Kens digs even deeper into the historical background in his detailed description of New York politics and the passage of the 1895 Bakeshop Act. Here the author describes Henry Weismann's reform efforts as head of the Journeymen Bakers' and Confectioners' International Union, as well as Edward Marshall's investigative report as a member of the state's Tenement House Committee. The work of these men, as well as the endorsement of New York's "mainstream elite," combined to make bakeshop reform a popular cause. The measure to limit employees in bakeries to ten hours a day and sixty hours a week posed no threat to Thomas Collier Platt's New York Republican political machine, and Boss Platt believed that supporting reform would help him maintain the support of the city's German American population, the ethnic group most affected by the bill. Bakeshop reform thus swept through the state legislature unopposed, as both houses supported the legislation by unanimous votes.
Despite the popularity of the law at its passage, constitutional debates converged with individual personalities to bring the Bakeshop Act before the U.S. Supreme Court. Connecting the constitutional issues arising out of such late nineteenth century cases as Munn v. Illinois (1877) and In re Jacobs (1885) with the broader ideologies of laissez-faire and social Darwinism, Kens skillfully shows how the New York law contradicted widely held contemporary assumptions about the proper role of government in the marketplace. It is here that the author's talents are on full display, as he gracefully guides the reader through court cases, social science treatises, and works of literature, before outlining the facts of the Lochner case. Kens's narrative, moreover, brings out the important role individuals played in shaping the political and judicial process. Readers unfamiliar with the details of the case, for example, will be surprised to learn that the same Henry Weismann who had initiated the reform--after later becoming a master baker and studying law--argued the case against the act before the Supreme Court. And through careful research, Kens offers a convincing explanation as to why New York Attorney General Julius M. Mayer mounted a half-hearted defense of the Bakeshop Act in his brief: the newly-elected Attorney General was probably preoccupied with preparing his state's argument before the Supreme Court in The Franchise Tax Cases. Scheduled to be heard less than two months after arguments in Lochner, The Franchise Tax Cases were "far more sensational and far more important to [Mayer's] political career" (p. 128). It is just this sort of interpretative detail that makes Kens's study so incisive.

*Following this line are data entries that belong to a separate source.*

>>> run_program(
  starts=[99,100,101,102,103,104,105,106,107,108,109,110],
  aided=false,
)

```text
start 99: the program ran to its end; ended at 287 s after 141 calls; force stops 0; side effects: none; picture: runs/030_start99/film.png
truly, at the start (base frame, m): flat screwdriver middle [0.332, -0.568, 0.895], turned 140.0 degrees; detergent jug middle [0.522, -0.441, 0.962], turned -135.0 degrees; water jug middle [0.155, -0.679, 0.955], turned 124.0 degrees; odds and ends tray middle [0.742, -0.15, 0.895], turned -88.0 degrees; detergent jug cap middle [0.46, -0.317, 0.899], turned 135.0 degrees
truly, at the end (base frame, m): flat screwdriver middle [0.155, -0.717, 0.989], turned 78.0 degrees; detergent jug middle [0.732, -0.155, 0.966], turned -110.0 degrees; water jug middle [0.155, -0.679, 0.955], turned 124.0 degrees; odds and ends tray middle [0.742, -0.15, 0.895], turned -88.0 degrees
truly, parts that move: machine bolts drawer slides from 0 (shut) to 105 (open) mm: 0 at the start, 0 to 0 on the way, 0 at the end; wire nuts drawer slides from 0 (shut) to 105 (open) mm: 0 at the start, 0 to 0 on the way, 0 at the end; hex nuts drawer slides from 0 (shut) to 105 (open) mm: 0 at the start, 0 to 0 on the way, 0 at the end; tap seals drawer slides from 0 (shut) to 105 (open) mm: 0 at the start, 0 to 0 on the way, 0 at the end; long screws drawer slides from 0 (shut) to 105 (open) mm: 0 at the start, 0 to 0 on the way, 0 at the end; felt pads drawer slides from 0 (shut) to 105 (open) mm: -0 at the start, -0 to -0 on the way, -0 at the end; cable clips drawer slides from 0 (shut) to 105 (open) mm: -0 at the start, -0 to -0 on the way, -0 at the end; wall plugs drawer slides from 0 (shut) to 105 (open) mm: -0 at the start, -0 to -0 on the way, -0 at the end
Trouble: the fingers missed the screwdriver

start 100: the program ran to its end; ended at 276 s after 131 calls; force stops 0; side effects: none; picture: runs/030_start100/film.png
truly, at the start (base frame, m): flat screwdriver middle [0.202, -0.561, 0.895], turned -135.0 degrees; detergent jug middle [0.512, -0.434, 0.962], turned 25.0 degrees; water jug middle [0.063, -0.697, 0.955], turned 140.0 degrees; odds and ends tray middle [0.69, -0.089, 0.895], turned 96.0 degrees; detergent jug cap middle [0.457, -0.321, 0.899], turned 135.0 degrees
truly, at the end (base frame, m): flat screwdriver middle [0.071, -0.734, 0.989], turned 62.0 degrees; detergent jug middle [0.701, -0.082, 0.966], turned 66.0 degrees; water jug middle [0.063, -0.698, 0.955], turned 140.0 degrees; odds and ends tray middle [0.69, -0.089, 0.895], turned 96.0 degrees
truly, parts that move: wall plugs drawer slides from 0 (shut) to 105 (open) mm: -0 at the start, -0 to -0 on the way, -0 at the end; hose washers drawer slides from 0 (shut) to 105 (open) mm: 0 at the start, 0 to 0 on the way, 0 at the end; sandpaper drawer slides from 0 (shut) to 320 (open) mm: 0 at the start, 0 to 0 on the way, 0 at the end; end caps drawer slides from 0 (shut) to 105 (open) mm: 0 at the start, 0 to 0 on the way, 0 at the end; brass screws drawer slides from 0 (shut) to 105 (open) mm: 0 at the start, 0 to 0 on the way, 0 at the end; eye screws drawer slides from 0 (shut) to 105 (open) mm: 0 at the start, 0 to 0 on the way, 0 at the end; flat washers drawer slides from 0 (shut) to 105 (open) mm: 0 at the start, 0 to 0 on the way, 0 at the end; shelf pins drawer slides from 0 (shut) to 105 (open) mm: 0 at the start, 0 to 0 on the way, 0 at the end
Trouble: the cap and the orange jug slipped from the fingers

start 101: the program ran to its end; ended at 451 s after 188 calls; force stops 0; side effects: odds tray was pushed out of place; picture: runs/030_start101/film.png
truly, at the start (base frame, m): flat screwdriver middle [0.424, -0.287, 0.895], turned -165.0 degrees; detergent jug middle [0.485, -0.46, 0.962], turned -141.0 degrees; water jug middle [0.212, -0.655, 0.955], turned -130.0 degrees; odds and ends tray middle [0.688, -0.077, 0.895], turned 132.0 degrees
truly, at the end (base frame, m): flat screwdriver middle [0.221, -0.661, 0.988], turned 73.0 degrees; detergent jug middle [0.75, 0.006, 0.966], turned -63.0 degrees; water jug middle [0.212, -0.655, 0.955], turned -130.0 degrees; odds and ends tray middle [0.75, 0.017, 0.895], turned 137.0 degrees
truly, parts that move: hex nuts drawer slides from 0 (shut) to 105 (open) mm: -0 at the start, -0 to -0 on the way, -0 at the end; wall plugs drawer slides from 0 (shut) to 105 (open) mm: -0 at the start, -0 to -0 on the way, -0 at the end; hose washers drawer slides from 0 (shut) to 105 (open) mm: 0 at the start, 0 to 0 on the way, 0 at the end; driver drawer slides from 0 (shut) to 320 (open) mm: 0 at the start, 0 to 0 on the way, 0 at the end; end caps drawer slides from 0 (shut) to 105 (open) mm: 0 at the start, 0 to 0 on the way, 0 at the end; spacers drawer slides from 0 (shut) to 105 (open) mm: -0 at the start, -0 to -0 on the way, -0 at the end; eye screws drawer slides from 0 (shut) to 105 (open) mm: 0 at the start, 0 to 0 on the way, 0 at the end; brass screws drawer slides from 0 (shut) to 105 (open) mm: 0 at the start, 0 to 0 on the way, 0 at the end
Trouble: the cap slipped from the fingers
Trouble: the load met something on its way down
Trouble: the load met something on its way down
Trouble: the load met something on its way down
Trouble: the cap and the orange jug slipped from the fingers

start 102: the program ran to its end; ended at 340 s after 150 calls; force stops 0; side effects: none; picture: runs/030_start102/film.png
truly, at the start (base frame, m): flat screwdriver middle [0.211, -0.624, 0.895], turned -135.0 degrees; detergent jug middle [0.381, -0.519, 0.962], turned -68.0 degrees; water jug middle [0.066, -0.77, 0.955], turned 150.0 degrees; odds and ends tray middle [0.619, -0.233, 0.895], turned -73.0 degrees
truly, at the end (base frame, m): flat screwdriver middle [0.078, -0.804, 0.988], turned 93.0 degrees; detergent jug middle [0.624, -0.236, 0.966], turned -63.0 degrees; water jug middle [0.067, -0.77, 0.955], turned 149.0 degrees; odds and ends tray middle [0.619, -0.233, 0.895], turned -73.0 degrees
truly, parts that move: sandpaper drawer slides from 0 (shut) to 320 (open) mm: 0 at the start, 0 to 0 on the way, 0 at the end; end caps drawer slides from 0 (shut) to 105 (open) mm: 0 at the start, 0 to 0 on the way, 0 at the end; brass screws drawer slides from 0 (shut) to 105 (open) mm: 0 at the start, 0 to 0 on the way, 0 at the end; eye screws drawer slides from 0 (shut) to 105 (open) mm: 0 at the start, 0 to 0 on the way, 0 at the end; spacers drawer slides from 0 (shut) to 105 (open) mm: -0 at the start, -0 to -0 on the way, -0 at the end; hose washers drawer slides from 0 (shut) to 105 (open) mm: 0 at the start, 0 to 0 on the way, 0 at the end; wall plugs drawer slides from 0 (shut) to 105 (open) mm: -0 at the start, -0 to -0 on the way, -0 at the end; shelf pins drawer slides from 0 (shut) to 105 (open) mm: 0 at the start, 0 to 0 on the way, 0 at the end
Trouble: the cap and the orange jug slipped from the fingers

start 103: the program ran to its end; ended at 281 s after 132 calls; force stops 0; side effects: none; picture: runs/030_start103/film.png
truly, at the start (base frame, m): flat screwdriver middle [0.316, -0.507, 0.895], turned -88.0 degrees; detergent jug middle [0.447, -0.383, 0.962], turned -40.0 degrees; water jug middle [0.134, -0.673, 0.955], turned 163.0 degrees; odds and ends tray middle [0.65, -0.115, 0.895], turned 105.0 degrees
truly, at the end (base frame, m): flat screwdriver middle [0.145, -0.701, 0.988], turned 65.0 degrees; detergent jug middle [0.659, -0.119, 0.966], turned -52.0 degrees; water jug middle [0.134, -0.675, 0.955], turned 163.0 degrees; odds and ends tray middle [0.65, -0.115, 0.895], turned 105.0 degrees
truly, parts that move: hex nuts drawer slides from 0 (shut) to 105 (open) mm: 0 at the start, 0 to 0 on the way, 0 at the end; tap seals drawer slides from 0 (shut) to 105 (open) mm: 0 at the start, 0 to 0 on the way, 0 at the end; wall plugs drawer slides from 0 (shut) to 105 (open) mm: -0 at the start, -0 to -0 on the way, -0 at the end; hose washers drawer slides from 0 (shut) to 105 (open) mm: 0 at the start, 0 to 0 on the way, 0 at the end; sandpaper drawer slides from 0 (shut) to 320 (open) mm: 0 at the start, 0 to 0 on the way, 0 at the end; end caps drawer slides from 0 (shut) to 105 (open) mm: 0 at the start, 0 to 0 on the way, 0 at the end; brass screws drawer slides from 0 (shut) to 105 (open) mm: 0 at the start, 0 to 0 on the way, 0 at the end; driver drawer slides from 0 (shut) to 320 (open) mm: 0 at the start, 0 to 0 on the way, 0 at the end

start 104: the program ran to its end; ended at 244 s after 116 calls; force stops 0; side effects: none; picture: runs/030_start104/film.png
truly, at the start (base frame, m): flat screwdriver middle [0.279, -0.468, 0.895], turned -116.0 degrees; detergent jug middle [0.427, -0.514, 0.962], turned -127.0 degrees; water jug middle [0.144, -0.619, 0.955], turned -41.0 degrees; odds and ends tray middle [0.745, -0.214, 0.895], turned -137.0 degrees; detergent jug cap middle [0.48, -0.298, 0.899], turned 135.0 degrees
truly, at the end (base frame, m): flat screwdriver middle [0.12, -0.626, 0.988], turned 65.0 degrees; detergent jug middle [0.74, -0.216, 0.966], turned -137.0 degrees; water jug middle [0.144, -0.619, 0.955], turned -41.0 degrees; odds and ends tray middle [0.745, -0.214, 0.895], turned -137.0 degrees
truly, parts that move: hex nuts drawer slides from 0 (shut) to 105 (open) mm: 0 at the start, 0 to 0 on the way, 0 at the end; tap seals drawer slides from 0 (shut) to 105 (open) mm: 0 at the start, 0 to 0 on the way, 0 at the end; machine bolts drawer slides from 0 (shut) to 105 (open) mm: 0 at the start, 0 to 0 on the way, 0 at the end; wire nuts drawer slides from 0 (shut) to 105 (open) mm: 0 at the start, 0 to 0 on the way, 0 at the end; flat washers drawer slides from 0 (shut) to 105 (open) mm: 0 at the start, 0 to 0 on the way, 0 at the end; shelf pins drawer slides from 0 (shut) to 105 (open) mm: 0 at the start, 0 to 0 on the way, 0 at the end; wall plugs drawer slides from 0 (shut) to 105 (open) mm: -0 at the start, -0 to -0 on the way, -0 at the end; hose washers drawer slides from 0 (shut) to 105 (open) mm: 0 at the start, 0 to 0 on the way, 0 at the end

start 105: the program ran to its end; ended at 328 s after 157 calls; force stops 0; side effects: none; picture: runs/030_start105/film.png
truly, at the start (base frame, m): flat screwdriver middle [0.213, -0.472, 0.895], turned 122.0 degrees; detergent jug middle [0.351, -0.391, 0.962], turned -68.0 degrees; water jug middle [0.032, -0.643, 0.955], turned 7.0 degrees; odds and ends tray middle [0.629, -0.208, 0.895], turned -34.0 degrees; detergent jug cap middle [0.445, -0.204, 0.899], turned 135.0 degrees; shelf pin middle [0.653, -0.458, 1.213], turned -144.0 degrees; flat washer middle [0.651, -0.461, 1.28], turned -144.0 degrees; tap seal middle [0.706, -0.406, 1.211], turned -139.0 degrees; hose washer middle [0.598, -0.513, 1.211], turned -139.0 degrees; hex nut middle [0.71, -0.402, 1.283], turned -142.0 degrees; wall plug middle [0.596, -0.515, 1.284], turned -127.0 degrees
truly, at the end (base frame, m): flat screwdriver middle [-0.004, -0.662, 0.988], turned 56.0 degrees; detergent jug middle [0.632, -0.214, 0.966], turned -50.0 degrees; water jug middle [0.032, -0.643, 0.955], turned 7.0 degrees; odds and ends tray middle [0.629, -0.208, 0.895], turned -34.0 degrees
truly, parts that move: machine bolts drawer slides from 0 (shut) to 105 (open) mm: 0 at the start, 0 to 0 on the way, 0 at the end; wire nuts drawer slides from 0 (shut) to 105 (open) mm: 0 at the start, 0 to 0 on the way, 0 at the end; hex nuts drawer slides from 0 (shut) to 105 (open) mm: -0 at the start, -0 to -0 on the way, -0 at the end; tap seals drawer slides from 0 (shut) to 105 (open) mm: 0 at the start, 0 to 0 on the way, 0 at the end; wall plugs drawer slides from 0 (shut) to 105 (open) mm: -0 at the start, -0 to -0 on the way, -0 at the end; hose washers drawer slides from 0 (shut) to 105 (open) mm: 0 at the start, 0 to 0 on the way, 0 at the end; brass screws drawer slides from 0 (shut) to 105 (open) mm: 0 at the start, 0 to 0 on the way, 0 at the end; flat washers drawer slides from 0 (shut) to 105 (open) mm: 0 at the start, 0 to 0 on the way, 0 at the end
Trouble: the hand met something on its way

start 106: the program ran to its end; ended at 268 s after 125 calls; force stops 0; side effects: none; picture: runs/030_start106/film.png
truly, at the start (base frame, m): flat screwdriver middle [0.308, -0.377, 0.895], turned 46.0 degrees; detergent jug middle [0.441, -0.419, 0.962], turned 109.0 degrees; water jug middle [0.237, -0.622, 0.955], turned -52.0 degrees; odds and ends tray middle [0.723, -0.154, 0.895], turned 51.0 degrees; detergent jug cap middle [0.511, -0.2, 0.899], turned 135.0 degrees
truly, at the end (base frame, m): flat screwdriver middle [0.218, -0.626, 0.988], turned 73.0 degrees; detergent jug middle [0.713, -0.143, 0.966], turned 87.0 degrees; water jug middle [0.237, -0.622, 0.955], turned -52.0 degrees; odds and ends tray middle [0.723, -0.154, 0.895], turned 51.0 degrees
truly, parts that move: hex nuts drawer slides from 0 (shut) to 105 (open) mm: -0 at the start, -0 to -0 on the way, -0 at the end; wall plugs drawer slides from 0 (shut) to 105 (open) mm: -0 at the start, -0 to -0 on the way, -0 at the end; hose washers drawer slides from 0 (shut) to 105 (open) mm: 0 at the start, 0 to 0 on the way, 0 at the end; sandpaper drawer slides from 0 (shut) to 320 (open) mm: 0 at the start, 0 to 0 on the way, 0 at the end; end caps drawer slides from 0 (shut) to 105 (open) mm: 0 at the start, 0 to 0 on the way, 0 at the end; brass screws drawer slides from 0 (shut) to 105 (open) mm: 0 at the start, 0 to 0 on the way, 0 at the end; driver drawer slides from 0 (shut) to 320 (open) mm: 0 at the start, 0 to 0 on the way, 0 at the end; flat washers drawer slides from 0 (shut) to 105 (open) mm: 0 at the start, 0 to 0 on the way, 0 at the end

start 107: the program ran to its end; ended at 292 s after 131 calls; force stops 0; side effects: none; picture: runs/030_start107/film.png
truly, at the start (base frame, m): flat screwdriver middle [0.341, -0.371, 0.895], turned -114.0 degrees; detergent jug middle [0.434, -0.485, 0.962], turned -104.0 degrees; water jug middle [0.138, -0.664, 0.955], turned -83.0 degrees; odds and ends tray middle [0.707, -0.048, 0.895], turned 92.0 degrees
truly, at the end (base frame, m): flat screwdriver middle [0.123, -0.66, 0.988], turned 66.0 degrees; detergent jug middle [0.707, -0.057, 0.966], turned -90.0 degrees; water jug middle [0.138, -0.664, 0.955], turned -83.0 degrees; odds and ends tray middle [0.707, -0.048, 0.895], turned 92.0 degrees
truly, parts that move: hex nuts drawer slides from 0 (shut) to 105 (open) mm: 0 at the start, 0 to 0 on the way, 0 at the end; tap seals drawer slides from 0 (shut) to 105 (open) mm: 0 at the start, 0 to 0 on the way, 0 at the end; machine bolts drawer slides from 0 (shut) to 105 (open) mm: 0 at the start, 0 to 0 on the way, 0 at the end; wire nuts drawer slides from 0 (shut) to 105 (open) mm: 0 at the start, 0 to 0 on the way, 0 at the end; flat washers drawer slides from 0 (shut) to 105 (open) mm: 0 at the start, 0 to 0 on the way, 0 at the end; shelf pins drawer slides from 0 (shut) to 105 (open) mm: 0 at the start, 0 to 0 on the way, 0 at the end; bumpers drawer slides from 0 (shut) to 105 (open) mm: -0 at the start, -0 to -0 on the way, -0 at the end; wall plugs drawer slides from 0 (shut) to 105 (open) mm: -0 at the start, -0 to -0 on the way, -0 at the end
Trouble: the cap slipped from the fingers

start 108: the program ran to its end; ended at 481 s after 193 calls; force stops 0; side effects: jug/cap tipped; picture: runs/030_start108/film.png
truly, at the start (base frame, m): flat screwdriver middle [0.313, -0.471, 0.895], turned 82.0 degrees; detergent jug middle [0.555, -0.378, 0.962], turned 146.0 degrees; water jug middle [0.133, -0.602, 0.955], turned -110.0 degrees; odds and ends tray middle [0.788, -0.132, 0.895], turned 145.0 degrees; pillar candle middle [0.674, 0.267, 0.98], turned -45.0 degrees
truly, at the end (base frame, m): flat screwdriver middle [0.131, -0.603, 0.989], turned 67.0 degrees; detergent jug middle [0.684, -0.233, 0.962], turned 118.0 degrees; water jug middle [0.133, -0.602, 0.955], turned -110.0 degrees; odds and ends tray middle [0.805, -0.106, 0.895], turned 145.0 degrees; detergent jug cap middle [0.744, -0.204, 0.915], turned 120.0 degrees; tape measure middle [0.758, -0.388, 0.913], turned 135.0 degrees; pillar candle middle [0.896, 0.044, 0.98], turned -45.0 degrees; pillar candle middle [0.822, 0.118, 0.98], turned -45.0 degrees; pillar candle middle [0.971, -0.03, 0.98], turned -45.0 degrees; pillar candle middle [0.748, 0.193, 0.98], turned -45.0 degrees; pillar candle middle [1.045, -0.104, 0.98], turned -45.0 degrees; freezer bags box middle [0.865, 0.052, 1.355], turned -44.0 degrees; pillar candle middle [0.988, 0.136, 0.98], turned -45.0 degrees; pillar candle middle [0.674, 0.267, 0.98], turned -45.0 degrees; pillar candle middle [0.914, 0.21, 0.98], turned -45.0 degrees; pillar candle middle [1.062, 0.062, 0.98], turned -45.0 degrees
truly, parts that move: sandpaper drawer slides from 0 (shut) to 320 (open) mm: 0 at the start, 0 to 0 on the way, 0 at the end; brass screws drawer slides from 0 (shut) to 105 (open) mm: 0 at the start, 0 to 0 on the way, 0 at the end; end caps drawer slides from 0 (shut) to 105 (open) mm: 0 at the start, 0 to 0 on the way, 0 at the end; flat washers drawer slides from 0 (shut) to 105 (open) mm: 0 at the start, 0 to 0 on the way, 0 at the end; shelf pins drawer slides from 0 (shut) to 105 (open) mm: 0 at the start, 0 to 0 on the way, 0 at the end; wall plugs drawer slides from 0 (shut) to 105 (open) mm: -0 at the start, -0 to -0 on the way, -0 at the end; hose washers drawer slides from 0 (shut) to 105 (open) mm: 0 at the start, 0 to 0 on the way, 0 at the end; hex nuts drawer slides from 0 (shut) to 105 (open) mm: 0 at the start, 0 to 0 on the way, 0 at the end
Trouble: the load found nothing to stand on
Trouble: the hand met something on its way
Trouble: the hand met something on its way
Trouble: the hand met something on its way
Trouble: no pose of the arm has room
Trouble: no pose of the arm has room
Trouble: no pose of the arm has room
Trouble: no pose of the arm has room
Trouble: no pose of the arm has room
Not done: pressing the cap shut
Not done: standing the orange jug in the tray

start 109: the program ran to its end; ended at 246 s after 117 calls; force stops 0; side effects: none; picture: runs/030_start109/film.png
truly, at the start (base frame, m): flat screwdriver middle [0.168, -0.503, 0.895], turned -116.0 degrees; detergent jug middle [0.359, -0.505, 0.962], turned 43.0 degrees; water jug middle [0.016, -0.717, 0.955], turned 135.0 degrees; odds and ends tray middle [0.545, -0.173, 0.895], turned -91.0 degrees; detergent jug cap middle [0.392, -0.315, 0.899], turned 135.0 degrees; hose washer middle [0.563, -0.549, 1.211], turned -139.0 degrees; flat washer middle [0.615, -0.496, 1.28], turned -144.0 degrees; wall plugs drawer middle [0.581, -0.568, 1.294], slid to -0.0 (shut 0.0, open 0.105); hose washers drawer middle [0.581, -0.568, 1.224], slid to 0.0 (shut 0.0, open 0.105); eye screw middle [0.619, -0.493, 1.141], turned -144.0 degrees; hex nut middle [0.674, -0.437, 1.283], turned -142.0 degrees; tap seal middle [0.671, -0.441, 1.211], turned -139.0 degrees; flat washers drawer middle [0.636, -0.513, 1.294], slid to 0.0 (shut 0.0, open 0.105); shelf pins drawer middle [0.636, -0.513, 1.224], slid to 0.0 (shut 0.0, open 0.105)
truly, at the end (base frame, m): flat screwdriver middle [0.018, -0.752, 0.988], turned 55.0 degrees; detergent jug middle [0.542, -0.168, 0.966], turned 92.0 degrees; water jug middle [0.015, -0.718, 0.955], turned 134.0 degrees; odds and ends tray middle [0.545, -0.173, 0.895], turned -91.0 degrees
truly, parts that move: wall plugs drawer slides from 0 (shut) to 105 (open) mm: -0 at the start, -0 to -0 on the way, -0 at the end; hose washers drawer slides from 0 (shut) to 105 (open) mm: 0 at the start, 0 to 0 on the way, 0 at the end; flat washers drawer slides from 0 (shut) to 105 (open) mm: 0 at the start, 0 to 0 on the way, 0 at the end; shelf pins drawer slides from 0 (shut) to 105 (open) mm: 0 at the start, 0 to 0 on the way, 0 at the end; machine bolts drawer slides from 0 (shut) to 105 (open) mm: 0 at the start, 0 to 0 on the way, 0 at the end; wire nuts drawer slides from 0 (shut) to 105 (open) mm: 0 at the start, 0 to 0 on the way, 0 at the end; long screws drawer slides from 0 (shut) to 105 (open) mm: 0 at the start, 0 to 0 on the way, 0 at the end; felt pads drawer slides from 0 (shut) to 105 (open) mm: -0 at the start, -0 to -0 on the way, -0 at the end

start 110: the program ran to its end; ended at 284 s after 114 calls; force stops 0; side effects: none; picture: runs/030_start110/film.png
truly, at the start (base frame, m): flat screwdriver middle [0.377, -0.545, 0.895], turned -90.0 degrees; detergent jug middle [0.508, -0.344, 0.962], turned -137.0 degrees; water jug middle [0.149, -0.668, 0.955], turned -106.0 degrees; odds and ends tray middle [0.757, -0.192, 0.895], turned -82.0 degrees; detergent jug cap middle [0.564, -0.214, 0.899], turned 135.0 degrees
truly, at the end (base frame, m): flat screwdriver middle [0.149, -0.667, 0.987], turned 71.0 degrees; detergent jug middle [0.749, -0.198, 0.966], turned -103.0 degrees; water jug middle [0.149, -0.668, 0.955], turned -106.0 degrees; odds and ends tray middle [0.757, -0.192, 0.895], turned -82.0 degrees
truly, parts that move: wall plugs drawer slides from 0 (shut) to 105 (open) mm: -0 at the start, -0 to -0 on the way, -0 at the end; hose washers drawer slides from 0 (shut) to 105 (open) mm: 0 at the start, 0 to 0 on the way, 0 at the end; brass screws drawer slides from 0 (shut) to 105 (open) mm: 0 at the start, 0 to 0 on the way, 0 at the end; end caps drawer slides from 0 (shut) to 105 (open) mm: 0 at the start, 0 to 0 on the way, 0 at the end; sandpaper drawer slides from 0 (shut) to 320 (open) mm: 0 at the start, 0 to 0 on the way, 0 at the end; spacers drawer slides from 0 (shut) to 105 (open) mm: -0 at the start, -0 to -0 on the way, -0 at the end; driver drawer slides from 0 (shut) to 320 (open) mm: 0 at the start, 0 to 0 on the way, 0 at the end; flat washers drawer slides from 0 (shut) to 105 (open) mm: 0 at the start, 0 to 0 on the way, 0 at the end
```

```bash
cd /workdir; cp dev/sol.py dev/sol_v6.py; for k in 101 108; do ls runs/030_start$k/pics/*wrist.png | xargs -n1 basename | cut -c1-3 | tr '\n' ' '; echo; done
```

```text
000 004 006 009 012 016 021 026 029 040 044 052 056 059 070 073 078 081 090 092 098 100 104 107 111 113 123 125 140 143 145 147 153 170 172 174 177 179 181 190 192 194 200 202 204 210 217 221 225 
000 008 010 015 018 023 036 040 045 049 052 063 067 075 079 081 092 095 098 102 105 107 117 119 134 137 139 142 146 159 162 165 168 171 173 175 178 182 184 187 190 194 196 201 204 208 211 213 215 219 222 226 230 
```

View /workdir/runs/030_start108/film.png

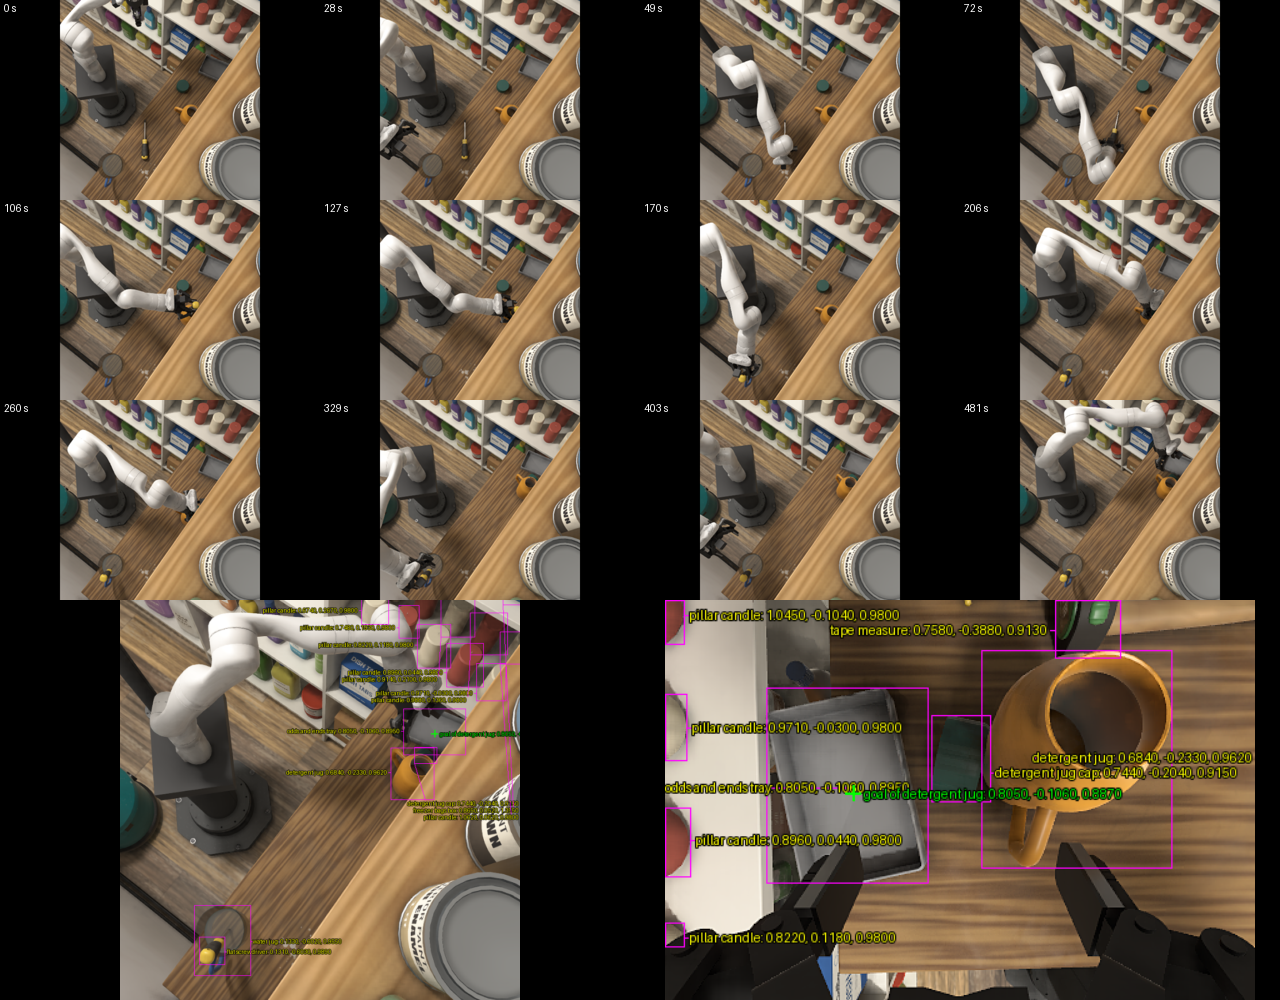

Somewhat less insightful is Kens's discussion of the Supreme Court's decision. In general, he reasserts the traditional interpretation: that Lochner symbolized the Court's preoccupation with defending conservative propertied interests, and that in formulating their opinion the justices relied more upon laissez-faire economic theory than legitimate constitutional principles. More specifically, Kens finds the roots of the Court's devotion to the liberty of contract in the opinions of Justice Stephen Field, noting that one of Field's opinions looked "as if he had laid a page of the United States Supreme Court Reports over Social Statics and traced Herbert Spencer's first principle" (p. 119). The Court adopted Field's narrow definition of the police power in Lochner, Kens argues, and subsequently applied it in other cases involving state regulation. "[I]n every case in which the liberty of contract came into play, state law was matched against a test of whether it protected public health, safety, moral, or peace and good order," he writes. (p. 174). Kens refers to this view of state regulatory power as "a laissez-faire-social Darwinian interpretation of the Constitution" (p. 140).
Kens carefully deals with recent literature that takes a more measured view of Lochner and the Progressive Era Court. He concedes, for example, that the decision neither represented a struggle between labor and concentrated wealth, nor demonstrated a conspiracy on the part of "an organized bar" to infuse laissez faire ideas into the Constitution (p. 153). Moreover, he acknowledges that studies by John E. Semonche and Melvin Urofsky show that the Court in general during this period upheld state regulatory measures much more often than they invalidated them.[1] Still, Kens clings to the idea of a laissez faire Court, largely because Semonche's and Urofsky's work "fail to explain why the judiciary, and the Supreme Court in particular, was the target of reformers' barbs from the late nineteenth century through the 1940s" (p. 155). Rather than examining the record of the Court as a whole during this era, Kens takes his cues from the Court's contemporary critics--arguing, as they did, that the justices shunned constitutional reasoning and embraced social Darwinism. On this point, Kens takes issue with Howard Gillman, who has convincingly demonstrated the connections between Jacksonian rhetoric, free labor ideology, and the Court's formulation of the ideas of substantive due process and the liberty to contract. According to Gillman, during the Lochner era the Court applied constitutional principles that had roots in the early nineteenth century.[2] In the book's final pages, Kens attempts to answer Gillman by arguing that laissez-faire constitutionalism represented a perversion of, rather than an adherence to, Jacksonian ideals. Jacksonians, Kens points out, stressed opposition to special privilege and elitism, rather than the protection of property rights, as was evident in Lochner.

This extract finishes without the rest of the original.